The Fed's Open Market Desk then executes these purchases. Rather than buying from primary dealers like it does in normal open market operations, the Fed conducts larger purchases from various financial institutions. The Fed buys $10 billion of 10-year Treasury notes on Monday. On Tuesday, it buys $8 billion of 5-year notes and $5 billion of 30-year bonds and $2 billion of mortgage-backed securities. The purchases continue day by day according to the announced program.

When the Fed buys these securities, it pays for them by crediting the reserve accounts of the institutions that sell the securities. If Goldman Sachs sells a 10-year Treasury to the Fed for $1 billion, the Fed credits Goldman Sachs's reserve account with $1 billion. Goldman Sachs now holds an additional $1 billion in reserves instead of a Treasury bond.

The Fed's balance sheet expands. The Fed's assets increase by $1 billion (the newly purchased Treasury). The Fed's liabilities increase by $1 billion (the additional reserves credited to Goldman Sachs and other financial institutions).

The key to quantitative easing is that this process is repeated on a massive scale. In 2008-2009, the Fed purchased roughly $1.75 trillion in securities. In 2020, the Fed purchased roughly $2.5 trillion in securities in just a few months. These purchases create enormous amounts of new money in the form of bank reserves.

The Transmission Mechanism: How QE Affects Long-Term Rates

Understanding how quantitative easing stimulates the economy requires understanding how it affects long-term interest rates.

Long-term interest rates (mortgage rates, corporate bond rates, Treasury yields) are determined by supply and demand in the market for long-term securities. When the Fed conducts quantitative easing, it removes long-term securities from the market by buying them. This reduces the supply of securities available to private investors.

Imagine a simplified market for 10-year Treasury bonds. Before the Fed's purchases, there are 1 million 10-year bonds in the market. Investors demand 800,000 of them at a 2% yield. The market clears with some bonds unsold, and the yield rises to 2.2% to attract additional demand.

Now the Fed purchases 200,000 of these 10-year bonds through quantitative easing. The supply of bonds available to private investors falls from 1 million to 800,000. Demand remains at 800,000. The market is now in equilibrium at the lower supply level. But investors who previously demanded bonds at 2.2% now find fewer bonds available.
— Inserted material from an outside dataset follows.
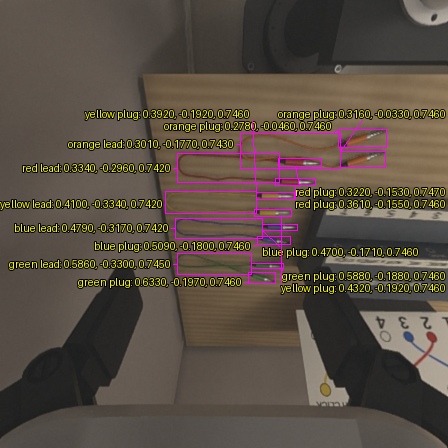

To acquire the bonds they want, they bid up prices, driving yields down to 1.8%.

This is the wealth effect and portfolio effect of quantitative easing. By removing securities from the market, the Fed pushes down yields on those securities. Investors looking for safe assets like Treasury bonds find them scarcer, so they buy them at higher prices (lower yields).

The transmission then works through several channels. First, lower long-term interest rates directly stimulate borrowing. A business calculating the returns from a 10-year investment project sees that the cost of financing has fallen from 2.2% to 1.8%. More projects are profitable at the lower rate. The business borrows and invests. Workers are hired. Economic activity increases.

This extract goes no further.